Gambar - gambar di atas adalah bagian dari Gua Gong. Bagian yang putih merupakan kristal karbonatan yang masih terus bertumbuh menjadi ornamen gua. Warna keputihan ini akan berubah menjadi kekuningan bahkan hitam jika teroksidasi atau terjadi asam yang tinggi pada saat pelarutan. Butuh waktu lama untuk ornamen ini tumbuh dan menjadi indah seperti ini! Mari kita jaga!
Perjalanan perbukitan karst yang khas selama hampir 4 jam, membawa kami mulai mendekati daerah kawasan Gua Gong. Lokasi karst yang khas dengan tanaman yang tidak begitu lebat dengan pepohonan berdiameter besar menghiasi sepanjang perjalanan. Perjalanan dengan kendaraan bermotor bukan tanpa risiko, karena tidak ada pom bensin yang berjualan di sekitar sana. Inilah juga yang jadi kendala daerah kawasan wisata alam yang kurang populer. Bisa diakui bahwa ketidakpopuleran kegiatan mengunjungi gua adalah sesuatu hal yang lumrah. Banyak orang cenderung mencari suasana pegunungan yang hijau dan berudara sejuk atau pantai dengan air yang menderu dan pasir putihnya. Perjalanan wisata ke kawasan karst adalah hal yang belum populer. Baru akhir - akhir ini dikembangkan wisata tubing dengan memanfaatkan aliran sungai bawah tanah yang biasanya banyak ditemukan di kawasan karst aktif. Ohiya, sekadar informasi, tidak semua kawasan karst memiliki aliran sungai bawah tanah. Aku sudah melihat keduanya dan berbeda sekali semuanya.

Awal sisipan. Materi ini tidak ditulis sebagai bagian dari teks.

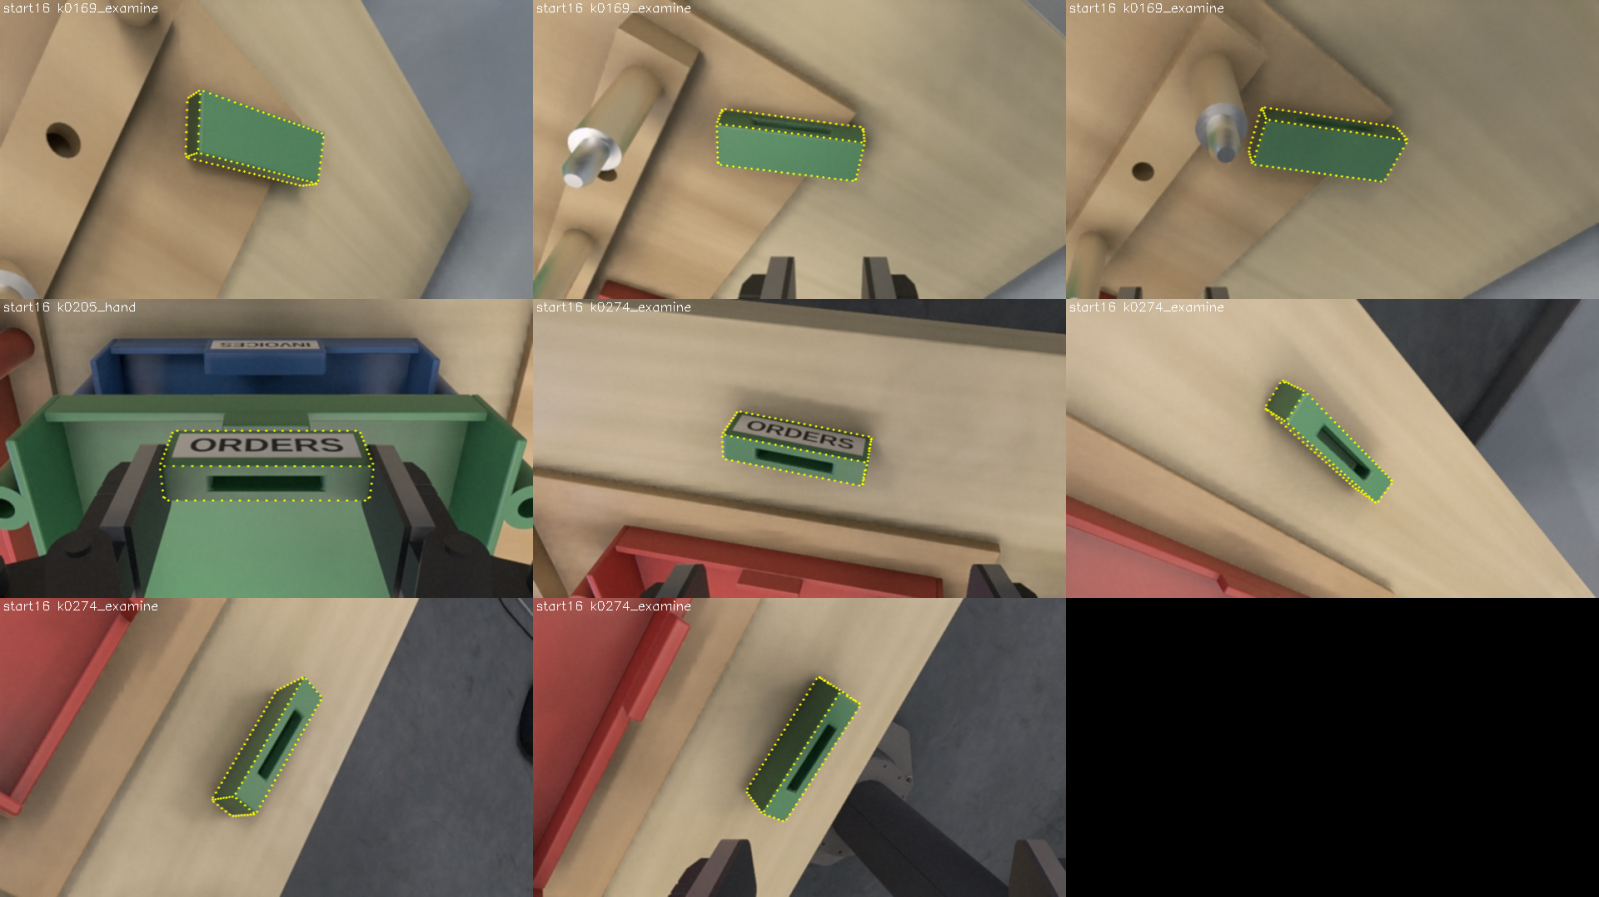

Perjalanan yang melelahkan akhirnya sampai di depan pintu masuk Gua Gong. Perjalanan belum berakhir, masih ada beberapa puluh anak tangga (atau mungkin ratusan) yang masih harus ditempuh lagi sebelum mencapai ke pintu masuk Gua Gong langsung karena pintu mulut gua berada di atas perbukitan karstnya. Membayangkan kembali apa yang akan dilihat ketika ternyata di dalam perbukitan ada suatu ruangan besar sekali. Sesampai di depan pintu masuk, kita akan disambut dengan pemandangan ke arah luar yang bebas dan hijau! Juga terdapat prasasti tentang sekilas sejarah penemuan yang isinya tahun dan siapa yang menemukan. Melihat prasasti ini, pasti penemuan gua ini kepikiran karena aktivitas mereka di hutan sekitar karst. Hutan di daerah karst biasanya banyak tumbuh pohon jati dan rerumputan untuk ternak.